The human body depends on stem cells to replenish stocks of highly differentiated but short-lived cells. These include blood, skin, sperm and intestinal epithelial cells. In order to retain the necessary amount of stem cells, the cells themselves have to strike a balance: often, when they divide, one cell remains a stem cell while the other differentiates into something else. If too many stem cells are created, tumors may form, while not enough stem cells can reduce the capacity of tissues to regenerate. Yukiko Yamashita’s lab seeks to understand how cells maintain this balance through four avenues of research.
One such avenue is the mechanism of asymmetric germline stem cell (or GSC) divisions. These cells -- which Yamashita obtains from male Drosophila fruit flies -- are an ideal model system to study stem cell behavior. GSCs are attached to somatic hub cells, which determine stem cell identity.
Another area of focus is the stem cell-specific regulation of centrosomes. Many stem cells, including Drosophila male GSCs, utilize unique regulation of centrosomes to divide asymmetrically. Yamashita’s lab is interested in identifying and characterizing stem cell-specific centrosomal components, and their potential roles in asymmetric stem cell division.
The lab also recently discovered that sister chromatids of X and Y chromosomes are distinguished and separated non-randomly during GSC divisions. They are currently interested in understanding the molecular and cellular mechanisms of non-random sister chromatid segregation, and its biological significance.
Finally, Yamashita studies how two stem cell populations coordinate to maintain tissue homeostasis. Many tissues contain multiple stem cell lineages, so in order to maintain a proper balance of cells in the tissue, these populations must coordinate. How exactly they do this, though, is poorly understood. Yamashita is interested in the mechanisms that allow different stem cell populations to communicate.
An emerging area of interest for the lab is the function of satellite DNA. Despite its ubiquity and abundance, it has been regarded as genomic junk.
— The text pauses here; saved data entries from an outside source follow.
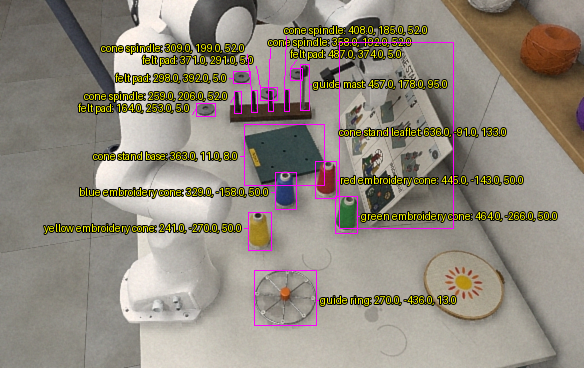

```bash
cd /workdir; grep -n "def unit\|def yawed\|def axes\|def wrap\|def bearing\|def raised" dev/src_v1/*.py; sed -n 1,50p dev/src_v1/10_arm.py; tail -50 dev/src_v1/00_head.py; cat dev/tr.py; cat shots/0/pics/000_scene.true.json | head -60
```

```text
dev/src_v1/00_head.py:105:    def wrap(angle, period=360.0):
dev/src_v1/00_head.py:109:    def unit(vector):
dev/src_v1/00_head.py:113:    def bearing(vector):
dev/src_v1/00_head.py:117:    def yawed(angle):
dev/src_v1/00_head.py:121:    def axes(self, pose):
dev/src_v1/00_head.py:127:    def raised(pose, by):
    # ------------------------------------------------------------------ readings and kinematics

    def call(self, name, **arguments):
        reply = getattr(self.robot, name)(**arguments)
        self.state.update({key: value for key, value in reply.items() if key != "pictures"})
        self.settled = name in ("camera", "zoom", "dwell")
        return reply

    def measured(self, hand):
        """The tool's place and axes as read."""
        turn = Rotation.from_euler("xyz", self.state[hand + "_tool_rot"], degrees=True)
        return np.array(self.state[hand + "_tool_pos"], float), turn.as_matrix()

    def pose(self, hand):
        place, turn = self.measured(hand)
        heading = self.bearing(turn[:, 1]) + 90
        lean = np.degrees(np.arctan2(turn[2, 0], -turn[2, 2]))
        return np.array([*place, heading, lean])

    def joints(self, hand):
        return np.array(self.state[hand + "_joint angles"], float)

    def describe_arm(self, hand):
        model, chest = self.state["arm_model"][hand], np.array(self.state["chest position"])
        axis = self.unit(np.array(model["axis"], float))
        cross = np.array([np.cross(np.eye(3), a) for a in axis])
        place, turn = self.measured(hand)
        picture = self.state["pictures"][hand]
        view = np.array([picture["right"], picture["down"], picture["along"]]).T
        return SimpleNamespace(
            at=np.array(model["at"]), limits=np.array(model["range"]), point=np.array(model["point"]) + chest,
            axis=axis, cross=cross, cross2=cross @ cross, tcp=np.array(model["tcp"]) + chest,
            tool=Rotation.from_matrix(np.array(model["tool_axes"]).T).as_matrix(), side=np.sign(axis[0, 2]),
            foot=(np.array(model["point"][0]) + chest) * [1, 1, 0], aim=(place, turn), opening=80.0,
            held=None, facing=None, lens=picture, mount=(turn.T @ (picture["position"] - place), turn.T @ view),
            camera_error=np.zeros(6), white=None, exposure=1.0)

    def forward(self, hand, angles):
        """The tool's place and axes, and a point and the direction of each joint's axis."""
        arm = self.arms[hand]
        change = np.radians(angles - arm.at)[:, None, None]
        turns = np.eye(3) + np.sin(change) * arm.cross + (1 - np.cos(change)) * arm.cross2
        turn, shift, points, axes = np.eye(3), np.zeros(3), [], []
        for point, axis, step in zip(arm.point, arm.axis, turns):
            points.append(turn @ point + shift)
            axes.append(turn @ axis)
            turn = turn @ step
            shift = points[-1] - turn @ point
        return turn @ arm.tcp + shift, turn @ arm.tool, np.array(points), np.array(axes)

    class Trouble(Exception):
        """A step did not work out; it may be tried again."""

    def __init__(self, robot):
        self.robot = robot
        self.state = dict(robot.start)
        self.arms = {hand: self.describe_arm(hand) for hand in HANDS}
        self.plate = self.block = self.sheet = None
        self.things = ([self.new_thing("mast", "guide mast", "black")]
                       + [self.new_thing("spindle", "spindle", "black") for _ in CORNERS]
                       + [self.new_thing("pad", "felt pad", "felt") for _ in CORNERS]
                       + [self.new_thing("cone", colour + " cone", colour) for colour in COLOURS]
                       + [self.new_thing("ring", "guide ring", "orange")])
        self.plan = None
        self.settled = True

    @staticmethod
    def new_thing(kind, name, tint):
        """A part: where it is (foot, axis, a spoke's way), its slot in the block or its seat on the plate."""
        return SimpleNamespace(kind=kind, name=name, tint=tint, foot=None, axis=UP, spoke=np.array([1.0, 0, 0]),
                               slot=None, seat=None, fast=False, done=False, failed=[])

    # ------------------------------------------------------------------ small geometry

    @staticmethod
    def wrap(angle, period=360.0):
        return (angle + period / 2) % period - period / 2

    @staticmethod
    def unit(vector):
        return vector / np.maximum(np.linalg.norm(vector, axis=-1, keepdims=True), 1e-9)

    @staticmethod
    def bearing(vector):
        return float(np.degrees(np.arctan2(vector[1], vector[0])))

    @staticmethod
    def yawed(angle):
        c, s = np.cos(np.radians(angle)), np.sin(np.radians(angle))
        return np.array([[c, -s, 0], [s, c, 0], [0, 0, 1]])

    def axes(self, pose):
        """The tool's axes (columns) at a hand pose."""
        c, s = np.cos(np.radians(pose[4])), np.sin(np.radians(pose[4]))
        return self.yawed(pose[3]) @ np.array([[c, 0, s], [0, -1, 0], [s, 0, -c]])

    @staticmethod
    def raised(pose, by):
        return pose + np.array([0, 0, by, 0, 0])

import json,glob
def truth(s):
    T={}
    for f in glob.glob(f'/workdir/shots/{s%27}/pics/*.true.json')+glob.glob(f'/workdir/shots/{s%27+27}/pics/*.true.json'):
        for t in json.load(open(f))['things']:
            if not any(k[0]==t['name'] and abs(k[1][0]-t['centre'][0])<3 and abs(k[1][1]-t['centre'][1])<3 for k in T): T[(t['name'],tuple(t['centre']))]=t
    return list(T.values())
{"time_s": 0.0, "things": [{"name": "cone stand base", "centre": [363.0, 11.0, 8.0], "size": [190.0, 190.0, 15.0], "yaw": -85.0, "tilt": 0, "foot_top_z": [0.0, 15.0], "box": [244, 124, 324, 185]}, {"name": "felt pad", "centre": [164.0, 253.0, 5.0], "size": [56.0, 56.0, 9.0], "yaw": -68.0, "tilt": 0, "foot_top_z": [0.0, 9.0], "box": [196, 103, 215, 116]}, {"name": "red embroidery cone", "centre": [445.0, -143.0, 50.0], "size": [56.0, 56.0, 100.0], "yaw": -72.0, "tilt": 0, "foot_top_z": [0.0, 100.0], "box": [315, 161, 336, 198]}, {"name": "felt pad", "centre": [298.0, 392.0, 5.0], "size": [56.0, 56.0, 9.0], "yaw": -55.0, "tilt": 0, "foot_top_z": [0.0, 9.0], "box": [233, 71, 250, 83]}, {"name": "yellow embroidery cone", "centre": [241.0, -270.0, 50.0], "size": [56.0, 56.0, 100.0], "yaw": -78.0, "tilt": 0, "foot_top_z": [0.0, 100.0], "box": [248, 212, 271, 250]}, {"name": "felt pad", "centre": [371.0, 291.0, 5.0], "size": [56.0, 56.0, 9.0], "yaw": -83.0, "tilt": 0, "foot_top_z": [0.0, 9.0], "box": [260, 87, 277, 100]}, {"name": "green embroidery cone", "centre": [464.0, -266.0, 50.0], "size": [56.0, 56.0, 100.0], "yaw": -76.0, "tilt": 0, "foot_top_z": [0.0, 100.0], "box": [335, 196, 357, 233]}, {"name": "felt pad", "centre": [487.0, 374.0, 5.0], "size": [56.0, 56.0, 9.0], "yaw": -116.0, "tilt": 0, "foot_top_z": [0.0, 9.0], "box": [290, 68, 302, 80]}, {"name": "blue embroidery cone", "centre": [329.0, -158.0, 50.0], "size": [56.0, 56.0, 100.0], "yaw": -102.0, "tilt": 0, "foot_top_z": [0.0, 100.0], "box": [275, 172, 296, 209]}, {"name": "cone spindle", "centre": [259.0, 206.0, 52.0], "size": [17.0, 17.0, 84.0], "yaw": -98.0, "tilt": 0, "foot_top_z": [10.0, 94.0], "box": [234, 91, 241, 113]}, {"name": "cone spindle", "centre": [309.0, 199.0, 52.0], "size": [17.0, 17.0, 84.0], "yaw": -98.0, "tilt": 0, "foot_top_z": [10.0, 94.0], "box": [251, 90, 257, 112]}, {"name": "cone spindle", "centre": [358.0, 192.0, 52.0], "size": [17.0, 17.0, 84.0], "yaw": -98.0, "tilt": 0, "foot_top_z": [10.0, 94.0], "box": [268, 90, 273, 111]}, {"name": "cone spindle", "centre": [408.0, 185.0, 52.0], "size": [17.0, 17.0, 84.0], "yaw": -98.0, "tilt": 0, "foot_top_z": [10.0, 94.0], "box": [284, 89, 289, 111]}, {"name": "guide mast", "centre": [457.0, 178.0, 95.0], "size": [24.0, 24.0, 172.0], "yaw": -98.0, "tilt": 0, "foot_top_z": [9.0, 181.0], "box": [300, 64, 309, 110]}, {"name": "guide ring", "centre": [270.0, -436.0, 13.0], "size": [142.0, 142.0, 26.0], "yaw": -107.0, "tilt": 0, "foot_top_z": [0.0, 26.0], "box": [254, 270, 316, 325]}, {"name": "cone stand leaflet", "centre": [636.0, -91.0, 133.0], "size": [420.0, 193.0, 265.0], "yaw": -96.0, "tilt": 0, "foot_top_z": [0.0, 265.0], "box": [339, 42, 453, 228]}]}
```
The lab’s recent discovery led to a proposal that satellite DNA plays a critical role in packaging the full complement of chromosomes into a single nucleus, a universal feature of eukaryotic cells.
Yamashita earned both her B.S. in Biology (1994) and her Ph.D. in Biophysics (1999) from Kyoto University, where she conducted her graduate research in the lab of Mitsuhiro Yanagida. From 2001 to 2006, she did postdoctoral research in developmental biology in Margaret Fuller’s lab at Stanford University. She was appointed to the Michigan faculty in 2007 and was named an HHMI Investigator in 2014. She became a Member of Whitehead Institute and a professor of biology at MIT in 2020.